Poésie : fiction suprême

Dans le poème « Notes Towards a Supreme Fiction » (1942), Stevens énonce les trois orientations majeures de sa création : « abstraction, métaphore, plaisir ». Le poète doit être capable de projeter l'imaginaire à partir de la réalité : il lui faut donc s'abstraire de la réalité, la réduire à cette absente présence qui permet de l'arracher à sa concrétude, de la dissoudre pour l'exalter dans son évanescence. En effet, la cruauté du temps interdit que la perception soit assurée de triompher de ce sens du fané qui la pénètre à mesure que se dégrade le corps vulnérable. Et c'est bien là le conflit qui tourmente Stevens : en même temps que sa sensualité ne peut se détacher de la réalité physique, des couleurs, des parfums, des reliefs, il ne parvient pas à se dissimuler que ce bonheur est indissociable de la résonance et du retentissement qu'il provoque dans l'être ; peut-être ce bonheur n'existe-t-il que dans cette zone privilégiée où il échappe à tout flétrissement, à savoir dans le secret de l'imagination, car seul l'esprit peut appréhender le réel, « toute jouissance est fugitive ». Vient alors la double affirmation : « La réalité est le début, non la fin », et : « La réalité est ce qui est perçu par l'esprit. » Traduire la réalité, n'est-ce pas en définitive la soustraire à l'agression du temps, aux fluctuations de ses humeurs pour en préserver la vivacité, la félicité, la faire coïncider avec l'allégresse d'une sensation qui serait associée à une lumineuse connaissance, allégresse immédiate, instantanée, « gaieté de l'être » et « science lumineuse » d'une présence rayonnante ?

De son côté, la métamorphose « célèbre le mariage de la chair et de l'air ». Si la vie est mouvement (par nécessité), il importe que jaillisse, non seulement par le truchement des masques et déguisements successifs que se plaît à revêtir Stevens, mais surtout dans la vigilance d'une sollicitude jamais relâchée, cette alliance sacrée entre le poète et son fluide mundo. Encore que l'ingéniosité, l'invention et parfois une certaine ivresse verbale président à l'élaboration du poème, cette fusion ne s'opère que lorsque se sont épuisées toutes les ressources de la métaphore : elle seule déchiffre le mythe « vénérable, articulé, total », elle est seule susceptible d'orienter nos recherches, de guider notre action, de nous ouvrir l'accès, ne serait-ce qu'une fois, à la « beauté de ce monde qui est nôtre ».

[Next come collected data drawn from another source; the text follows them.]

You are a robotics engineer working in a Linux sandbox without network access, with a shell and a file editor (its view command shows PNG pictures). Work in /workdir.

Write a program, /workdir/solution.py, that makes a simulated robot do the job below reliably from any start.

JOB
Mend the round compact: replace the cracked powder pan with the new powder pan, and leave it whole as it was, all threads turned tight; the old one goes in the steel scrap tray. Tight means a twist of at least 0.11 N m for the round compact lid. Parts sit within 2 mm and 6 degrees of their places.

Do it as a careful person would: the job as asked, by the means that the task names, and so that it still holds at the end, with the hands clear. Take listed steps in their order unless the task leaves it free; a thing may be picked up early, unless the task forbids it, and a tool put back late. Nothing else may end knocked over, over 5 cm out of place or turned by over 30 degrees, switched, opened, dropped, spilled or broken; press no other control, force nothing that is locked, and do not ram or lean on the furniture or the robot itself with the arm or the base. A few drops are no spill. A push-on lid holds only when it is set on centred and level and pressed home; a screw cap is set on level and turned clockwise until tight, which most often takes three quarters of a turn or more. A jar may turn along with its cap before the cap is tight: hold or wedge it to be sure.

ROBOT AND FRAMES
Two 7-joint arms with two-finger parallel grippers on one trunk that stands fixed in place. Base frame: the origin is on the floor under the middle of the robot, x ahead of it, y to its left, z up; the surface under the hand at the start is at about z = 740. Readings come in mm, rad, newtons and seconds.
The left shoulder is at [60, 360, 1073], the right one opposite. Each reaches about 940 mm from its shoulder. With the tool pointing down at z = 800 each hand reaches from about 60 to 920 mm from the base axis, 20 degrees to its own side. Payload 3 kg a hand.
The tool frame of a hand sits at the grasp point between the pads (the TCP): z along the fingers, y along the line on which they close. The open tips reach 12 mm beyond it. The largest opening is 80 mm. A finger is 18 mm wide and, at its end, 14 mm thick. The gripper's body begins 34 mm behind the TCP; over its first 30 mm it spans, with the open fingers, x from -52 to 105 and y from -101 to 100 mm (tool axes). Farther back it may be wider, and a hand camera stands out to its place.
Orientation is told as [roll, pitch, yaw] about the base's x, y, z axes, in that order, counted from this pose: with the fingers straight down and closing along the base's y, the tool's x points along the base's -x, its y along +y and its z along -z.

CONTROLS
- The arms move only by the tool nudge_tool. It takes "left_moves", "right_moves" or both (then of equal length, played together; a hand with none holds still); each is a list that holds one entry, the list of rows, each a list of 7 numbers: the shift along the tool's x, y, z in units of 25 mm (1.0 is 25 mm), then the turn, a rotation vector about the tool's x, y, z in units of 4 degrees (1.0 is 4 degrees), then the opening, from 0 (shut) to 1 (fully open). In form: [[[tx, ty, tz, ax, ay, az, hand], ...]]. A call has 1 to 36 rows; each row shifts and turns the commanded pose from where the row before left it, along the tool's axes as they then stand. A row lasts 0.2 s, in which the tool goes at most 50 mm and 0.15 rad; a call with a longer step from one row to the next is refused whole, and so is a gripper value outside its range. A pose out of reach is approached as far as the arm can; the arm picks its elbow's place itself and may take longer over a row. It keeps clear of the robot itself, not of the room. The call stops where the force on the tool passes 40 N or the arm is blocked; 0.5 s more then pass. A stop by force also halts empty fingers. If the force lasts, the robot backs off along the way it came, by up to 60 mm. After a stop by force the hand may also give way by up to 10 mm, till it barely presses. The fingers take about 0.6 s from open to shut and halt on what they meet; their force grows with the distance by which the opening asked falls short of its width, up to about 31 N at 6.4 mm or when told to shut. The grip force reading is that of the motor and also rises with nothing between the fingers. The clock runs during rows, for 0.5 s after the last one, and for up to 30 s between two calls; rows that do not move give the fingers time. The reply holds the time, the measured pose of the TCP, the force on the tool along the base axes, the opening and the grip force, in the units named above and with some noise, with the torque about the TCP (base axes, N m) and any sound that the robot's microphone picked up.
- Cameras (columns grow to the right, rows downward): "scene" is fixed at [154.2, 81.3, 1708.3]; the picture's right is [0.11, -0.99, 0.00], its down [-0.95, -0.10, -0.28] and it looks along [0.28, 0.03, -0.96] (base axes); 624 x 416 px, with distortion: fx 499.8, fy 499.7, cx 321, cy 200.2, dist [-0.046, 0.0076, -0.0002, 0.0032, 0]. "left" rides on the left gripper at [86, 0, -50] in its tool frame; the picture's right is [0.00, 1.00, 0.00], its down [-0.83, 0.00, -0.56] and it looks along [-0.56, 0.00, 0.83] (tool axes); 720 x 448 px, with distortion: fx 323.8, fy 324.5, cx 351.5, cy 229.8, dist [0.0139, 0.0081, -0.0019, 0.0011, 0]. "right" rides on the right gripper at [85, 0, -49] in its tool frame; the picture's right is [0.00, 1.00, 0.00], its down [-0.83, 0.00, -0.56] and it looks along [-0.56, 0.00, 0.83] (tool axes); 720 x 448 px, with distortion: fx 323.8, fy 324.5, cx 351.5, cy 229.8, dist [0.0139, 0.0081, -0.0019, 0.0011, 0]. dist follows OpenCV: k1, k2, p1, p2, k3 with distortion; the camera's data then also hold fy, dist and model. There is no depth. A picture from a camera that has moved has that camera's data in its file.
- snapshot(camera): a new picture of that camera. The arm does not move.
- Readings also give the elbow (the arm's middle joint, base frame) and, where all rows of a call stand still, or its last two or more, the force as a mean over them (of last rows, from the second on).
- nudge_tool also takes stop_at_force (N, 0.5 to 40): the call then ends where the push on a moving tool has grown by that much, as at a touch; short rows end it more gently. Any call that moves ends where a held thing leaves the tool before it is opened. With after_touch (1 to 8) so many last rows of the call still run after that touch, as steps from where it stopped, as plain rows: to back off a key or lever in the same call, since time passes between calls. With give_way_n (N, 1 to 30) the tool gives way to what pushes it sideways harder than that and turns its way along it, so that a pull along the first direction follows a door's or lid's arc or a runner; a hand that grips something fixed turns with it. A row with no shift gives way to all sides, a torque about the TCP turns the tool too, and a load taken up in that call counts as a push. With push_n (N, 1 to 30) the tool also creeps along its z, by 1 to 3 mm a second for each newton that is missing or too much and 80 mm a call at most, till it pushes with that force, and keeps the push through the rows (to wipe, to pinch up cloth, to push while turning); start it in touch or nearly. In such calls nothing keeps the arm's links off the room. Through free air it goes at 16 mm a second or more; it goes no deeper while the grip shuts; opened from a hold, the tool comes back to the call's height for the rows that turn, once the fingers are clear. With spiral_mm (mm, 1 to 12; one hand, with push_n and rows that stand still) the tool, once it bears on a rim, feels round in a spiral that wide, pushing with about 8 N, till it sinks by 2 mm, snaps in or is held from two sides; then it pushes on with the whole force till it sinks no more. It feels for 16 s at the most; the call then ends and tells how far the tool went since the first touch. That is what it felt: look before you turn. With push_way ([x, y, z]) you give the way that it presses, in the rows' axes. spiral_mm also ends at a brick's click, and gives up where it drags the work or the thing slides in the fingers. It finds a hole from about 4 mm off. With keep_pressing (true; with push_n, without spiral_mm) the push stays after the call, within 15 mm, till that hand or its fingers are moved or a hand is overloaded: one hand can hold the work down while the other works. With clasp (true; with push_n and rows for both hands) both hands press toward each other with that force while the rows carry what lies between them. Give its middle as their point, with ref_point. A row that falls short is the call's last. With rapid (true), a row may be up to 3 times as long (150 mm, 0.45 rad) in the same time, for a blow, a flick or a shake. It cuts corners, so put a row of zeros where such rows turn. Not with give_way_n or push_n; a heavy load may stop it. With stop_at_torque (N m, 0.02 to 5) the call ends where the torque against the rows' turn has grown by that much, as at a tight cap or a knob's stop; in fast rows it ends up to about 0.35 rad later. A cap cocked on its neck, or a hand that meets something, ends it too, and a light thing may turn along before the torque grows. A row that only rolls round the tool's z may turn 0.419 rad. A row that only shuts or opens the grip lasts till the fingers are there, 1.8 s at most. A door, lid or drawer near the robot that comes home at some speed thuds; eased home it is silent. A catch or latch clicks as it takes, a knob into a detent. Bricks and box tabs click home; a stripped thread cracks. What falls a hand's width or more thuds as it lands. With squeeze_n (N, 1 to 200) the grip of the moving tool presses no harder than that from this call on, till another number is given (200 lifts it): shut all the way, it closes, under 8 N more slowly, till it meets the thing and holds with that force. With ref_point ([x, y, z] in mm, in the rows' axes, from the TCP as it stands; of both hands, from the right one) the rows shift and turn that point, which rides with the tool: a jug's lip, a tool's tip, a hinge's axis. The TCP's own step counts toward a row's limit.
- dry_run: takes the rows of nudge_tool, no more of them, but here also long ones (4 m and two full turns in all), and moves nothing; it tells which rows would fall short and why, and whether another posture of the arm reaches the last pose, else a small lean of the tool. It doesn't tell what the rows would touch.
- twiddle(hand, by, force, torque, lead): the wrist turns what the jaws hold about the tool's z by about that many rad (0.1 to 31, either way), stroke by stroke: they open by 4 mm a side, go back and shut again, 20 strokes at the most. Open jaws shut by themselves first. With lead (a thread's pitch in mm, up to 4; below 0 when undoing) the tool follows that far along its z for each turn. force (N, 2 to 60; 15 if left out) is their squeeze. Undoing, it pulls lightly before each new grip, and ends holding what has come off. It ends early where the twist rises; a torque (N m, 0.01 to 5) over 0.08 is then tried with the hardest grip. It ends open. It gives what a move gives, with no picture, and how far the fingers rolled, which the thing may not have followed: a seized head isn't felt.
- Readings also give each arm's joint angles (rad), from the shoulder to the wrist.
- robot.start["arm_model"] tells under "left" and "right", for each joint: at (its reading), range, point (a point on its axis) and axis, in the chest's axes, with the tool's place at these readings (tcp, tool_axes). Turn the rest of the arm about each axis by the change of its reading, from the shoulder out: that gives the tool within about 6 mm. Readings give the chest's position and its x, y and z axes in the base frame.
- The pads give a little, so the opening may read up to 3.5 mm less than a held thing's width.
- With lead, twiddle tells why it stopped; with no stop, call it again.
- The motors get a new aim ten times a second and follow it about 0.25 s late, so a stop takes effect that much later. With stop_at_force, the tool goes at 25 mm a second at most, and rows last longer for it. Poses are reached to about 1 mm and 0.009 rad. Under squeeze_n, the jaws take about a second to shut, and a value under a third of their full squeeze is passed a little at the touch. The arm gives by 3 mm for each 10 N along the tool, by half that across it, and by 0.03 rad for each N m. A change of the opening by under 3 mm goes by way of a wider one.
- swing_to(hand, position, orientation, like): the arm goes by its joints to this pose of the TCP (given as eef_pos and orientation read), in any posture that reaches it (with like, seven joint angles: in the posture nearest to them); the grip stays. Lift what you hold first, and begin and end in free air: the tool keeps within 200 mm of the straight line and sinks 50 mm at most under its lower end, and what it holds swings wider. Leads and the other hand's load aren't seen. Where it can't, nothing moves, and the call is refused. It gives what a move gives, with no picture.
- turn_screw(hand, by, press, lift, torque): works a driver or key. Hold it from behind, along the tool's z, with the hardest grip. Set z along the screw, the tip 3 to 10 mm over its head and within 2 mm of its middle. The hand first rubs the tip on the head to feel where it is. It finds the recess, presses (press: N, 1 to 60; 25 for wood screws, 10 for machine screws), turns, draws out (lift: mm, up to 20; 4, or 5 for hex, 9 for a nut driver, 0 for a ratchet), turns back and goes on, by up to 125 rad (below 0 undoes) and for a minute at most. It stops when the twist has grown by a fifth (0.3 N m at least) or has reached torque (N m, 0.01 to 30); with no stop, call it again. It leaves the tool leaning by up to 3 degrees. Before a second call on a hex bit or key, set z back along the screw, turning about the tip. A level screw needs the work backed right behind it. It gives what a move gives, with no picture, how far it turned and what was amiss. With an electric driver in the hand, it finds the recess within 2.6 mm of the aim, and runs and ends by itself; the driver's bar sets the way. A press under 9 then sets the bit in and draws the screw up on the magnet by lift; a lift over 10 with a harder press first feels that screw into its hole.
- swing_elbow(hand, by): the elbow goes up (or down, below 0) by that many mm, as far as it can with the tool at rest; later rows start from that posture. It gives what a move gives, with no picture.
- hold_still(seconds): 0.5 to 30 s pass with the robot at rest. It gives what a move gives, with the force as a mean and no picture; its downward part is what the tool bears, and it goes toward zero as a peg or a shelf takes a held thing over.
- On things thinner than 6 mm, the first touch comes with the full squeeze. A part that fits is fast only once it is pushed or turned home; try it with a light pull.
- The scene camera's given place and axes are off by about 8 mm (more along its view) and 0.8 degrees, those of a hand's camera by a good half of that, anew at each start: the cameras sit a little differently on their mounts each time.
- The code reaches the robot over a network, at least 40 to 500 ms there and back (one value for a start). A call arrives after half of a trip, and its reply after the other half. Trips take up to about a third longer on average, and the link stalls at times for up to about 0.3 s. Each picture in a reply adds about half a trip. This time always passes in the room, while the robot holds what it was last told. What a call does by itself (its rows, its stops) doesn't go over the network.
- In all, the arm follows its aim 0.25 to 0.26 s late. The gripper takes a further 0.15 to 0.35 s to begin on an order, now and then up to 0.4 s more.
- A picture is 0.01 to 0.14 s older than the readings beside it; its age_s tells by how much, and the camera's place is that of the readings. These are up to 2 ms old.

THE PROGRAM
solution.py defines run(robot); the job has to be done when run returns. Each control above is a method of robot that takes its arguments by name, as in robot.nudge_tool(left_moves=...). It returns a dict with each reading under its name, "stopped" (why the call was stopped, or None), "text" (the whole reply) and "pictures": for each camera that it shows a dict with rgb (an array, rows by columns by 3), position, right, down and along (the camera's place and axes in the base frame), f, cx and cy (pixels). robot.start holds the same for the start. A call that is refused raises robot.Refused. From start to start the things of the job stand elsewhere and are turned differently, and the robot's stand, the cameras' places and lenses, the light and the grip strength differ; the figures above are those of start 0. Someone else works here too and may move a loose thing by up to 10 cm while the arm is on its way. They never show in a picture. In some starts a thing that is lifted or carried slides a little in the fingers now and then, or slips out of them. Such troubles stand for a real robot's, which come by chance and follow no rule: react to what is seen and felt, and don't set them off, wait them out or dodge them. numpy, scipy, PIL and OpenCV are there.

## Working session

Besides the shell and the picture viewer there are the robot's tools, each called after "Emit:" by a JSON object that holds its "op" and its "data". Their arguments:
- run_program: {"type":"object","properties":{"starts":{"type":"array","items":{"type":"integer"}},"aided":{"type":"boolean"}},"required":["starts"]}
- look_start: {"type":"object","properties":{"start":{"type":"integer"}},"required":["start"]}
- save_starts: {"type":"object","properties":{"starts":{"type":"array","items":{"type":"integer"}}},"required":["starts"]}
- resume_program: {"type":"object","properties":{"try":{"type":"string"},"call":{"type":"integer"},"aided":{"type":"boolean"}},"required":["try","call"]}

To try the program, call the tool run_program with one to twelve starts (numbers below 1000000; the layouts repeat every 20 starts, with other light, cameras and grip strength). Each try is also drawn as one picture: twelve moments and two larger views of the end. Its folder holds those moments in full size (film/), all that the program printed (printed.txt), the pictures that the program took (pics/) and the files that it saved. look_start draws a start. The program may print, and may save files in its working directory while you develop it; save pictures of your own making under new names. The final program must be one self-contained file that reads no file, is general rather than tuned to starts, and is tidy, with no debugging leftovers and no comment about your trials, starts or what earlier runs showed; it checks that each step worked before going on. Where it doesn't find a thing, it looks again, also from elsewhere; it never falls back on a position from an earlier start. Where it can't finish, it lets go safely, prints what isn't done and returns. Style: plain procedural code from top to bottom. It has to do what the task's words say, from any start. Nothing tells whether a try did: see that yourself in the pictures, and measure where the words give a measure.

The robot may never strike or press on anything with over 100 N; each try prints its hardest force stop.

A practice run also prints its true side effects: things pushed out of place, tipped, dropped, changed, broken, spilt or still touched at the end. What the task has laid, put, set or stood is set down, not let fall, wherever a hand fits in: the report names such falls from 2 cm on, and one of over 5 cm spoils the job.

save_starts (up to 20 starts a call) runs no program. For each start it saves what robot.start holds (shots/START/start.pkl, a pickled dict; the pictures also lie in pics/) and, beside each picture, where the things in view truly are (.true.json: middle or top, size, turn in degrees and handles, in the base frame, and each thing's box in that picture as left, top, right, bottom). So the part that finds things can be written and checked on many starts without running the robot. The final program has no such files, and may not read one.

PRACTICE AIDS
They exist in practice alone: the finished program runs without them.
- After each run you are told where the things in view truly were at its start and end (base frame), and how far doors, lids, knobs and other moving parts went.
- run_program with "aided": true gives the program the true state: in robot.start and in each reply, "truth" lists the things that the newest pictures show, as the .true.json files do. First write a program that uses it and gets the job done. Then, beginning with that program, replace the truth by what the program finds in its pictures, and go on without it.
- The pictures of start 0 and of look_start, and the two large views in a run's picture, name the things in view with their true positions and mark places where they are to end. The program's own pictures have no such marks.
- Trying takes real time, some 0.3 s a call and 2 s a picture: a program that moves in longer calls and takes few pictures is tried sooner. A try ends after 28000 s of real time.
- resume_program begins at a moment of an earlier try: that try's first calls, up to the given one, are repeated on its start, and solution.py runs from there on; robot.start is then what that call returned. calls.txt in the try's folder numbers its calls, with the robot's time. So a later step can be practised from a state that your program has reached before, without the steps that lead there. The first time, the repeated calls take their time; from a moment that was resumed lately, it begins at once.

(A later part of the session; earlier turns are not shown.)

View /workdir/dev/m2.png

Enfin, comme Poe, Stevens associe plaisir et poésie. « The Idea of Order at Key West », dit la vocation orphique de toute création : si le poète est celui qui « offre à la vie les suprêmes fictions à défaut desquelles il nous serait impossible de les concevoir », c'est aussi et surtout celui qui apaise le tumulte pour imposer aux éléments, à la mer, un chant qui serait né des profondeurs de l'être ; chant de célébration, la poésie se propose « de contribuer au bonheur des hommes ». Source d'équilibre et de mesure, activité hautement consciente et libre, la poésie rend peut-être la vie possible : à l'abri de tout dogmatisme, de tout fanatisme, si elle ne fournit nulle solution définitive, du moins est-elle révélation, clarification dans son ambiguïté même, comme en témoigne le très beau poème « Sunday Morning » ; nulle nostalgie de transcendance ne vient en infléchir les lignes très pures, il s'en dégage une vision païenne d'une merveilleuse transparence. Pour Stevens, « la gaieté du langage » comble le vide vertigineux des cieux déserts : jeu suprême, elle est aussi suprême ascèse.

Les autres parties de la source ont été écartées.